В свое время уже Тристан, прикинувшись безумцем, позволил морякам ссадить его на побережье Корнуэльса. И когда он появляется во дворце короля Марка, никто его не узнает, никто не ведает, откуда он держит путь. Но уж слишком часто ведет он странные речи – они и знакомы, и словно бы идут откуда-то издалека; слишком хорошо ему известно, что скрывается за самыми привычными вещами, – а значит, он выходец из какого-то очень близкого к нашему, но иного мира. Он – не пришелец с твердой суши, на которой покоятся твердыни городов; он – выходец из беспокойного, неугомонного моря, этой волшебной равнины, изнанки мира, чьи неведомые пути хранят в себе столько удивительных тайн.
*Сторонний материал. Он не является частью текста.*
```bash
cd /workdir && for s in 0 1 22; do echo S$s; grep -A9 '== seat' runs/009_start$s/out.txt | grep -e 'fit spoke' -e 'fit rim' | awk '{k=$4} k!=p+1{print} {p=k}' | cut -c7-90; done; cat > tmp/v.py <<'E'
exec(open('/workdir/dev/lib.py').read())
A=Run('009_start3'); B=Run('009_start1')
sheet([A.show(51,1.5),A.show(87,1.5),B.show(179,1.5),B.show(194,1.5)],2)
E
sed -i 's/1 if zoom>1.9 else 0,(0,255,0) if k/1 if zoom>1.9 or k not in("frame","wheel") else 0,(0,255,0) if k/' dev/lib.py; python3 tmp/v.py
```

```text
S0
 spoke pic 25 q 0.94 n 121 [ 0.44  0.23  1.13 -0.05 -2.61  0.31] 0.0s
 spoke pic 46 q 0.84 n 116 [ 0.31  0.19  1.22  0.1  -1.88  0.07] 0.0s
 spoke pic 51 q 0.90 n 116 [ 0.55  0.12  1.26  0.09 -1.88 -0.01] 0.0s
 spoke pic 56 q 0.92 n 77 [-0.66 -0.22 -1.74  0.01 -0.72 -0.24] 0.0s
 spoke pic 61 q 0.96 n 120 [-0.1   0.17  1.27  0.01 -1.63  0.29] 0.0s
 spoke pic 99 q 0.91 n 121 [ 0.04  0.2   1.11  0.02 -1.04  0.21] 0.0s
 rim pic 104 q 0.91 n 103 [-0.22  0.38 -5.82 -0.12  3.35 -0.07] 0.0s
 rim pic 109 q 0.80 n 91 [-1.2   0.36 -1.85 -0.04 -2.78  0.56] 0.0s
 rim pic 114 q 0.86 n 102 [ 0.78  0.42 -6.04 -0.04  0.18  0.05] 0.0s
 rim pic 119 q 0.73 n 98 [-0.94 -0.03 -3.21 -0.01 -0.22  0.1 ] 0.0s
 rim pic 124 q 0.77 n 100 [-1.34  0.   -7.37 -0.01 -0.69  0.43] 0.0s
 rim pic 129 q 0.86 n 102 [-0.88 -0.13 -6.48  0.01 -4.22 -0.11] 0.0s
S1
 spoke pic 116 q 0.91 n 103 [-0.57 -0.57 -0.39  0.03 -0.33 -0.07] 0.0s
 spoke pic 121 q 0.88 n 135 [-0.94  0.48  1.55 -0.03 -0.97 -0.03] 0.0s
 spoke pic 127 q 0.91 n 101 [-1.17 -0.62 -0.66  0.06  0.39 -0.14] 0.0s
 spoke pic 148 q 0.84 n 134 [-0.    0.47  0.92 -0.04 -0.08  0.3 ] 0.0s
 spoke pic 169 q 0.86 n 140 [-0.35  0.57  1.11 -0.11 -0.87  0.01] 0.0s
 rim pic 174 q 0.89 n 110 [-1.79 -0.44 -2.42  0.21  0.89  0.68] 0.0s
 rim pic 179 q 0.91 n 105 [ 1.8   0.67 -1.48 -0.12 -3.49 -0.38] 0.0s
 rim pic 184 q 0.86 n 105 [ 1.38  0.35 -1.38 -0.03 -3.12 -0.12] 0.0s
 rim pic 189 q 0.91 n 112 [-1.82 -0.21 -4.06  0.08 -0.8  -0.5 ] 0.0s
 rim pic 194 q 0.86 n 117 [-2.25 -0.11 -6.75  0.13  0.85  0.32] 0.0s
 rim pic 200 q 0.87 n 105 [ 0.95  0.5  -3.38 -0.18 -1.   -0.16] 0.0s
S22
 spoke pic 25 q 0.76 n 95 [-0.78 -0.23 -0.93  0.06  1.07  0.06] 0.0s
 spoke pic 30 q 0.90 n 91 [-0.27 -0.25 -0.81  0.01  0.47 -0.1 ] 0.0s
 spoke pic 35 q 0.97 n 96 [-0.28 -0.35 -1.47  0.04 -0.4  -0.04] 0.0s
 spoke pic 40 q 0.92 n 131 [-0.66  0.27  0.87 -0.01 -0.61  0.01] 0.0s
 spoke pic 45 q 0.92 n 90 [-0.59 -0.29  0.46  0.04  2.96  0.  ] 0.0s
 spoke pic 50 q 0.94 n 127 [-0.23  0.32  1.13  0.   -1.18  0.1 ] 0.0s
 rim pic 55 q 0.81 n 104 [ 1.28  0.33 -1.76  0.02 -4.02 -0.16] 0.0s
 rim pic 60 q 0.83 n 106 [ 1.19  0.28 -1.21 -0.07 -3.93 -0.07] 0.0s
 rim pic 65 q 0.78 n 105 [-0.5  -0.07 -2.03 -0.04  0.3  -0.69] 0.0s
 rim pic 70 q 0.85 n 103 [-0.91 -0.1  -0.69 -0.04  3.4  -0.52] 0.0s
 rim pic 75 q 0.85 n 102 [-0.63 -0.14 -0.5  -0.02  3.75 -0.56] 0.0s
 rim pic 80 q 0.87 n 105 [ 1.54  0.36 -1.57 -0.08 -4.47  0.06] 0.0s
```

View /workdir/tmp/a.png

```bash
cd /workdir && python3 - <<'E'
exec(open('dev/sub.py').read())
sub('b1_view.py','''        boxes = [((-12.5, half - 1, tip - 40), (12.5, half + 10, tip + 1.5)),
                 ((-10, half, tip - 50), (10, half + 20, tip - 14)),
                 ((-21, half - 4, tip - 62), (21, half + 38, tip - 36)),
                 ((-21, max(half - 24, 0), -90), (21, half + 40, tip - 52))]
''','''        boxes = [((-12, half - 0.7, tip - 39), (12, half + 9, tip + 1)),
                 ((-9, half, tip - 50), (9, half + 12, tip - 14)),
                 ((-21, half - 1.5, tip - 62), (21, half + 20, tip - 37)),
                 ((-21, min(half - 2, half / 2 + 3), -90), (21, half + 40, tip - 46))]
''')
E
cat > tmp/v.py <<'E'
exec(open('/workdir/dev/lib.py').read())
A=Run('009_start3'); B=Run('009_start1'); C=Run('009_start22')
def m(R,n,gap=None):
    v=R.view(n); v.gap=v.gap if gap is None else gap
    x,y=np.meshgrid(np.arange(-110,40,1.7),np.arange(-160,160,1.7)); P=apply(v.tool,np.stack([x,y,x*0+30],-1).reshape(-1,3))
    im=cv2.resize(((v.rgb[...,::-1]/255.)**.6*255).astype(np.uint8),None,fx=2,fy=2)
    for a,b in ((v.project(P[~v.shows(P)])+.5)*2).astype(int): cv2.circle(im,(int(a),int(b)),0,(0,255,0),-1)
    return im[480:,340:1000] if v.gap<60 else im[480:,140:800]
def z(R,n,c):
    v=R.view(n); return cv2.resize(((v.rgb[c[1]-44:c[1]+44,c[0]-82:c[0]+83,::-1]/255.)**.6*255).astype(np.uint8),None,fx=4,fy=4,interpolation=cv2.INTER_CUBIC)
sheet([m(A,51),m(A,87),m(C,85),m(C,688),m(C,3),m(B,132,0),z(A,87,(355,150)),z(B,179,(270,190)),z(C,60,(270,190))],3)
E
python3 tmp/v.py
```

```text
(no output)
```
Изольда лучше, чем кто-либо, понимает, что этот безумец – сын моря, вестник беды, брошенный здесь дерзкими матросами: «Будь прокляты моряки, что привезли с собой этого дурака! Зачем они не вышвырнули его в море!» [41][42] Та же тема не раз возникает в последующие века: у мистиков XV столетия она трансформировалась в мотив души-челнока, одинокой в безбрежном море желаний, в бесплодном поле забот и неведения, окруженной бликами ложного знания, заброшенной в самую сердцевину неразумного мира; челн души обречен оставаться во власти великого моря безумия, если не удастся ему бросить надежный якорь веры либо поднять свои духовные паруса, дабы веяние духа Божьего направило его в порт [43]. В конце XVI века Деланкр был убежден: именно море причиной тому, что все племя мореплавателей служит дьяволу: неверная пашня, по которой, полагаясь лишь на звезды, ведут борозду корабли; секреты, передающиеся из уст в уста; удаленность от женщин; наконец, самый вид этой бескрайней волнующейся равнины лишают человека веры в Бога и сколько-нибудь прочных связей с родиной; и тогда он вверяет себя дьяволу и безбрежному океану его происков [44]. В классическую эпоху влиянием морского климата обычно объясняли меланхолический темперамент англичан: вечный холод и сырость, неустойчивая погода приводят к тому, что крошечные капельки воды, проникая во все жилы и фибры тела, делают человека хилым и предрасположенным к безумию [45]. Наконец, не касаясь богатейшей литературной традиции – от Офелии до Лорелеи, упомянем лишь грандиозную полуантропологию, полукосмологию Хайнрота, у которого безумие становится проявлением в человеке некоего темного «водного» начала, того сумрачного беспорядка, зыбкого хаоса, где все зарождается и все умирает, – хаоса, противостоящего светозарному, зрелому, устойчивому разуму [46].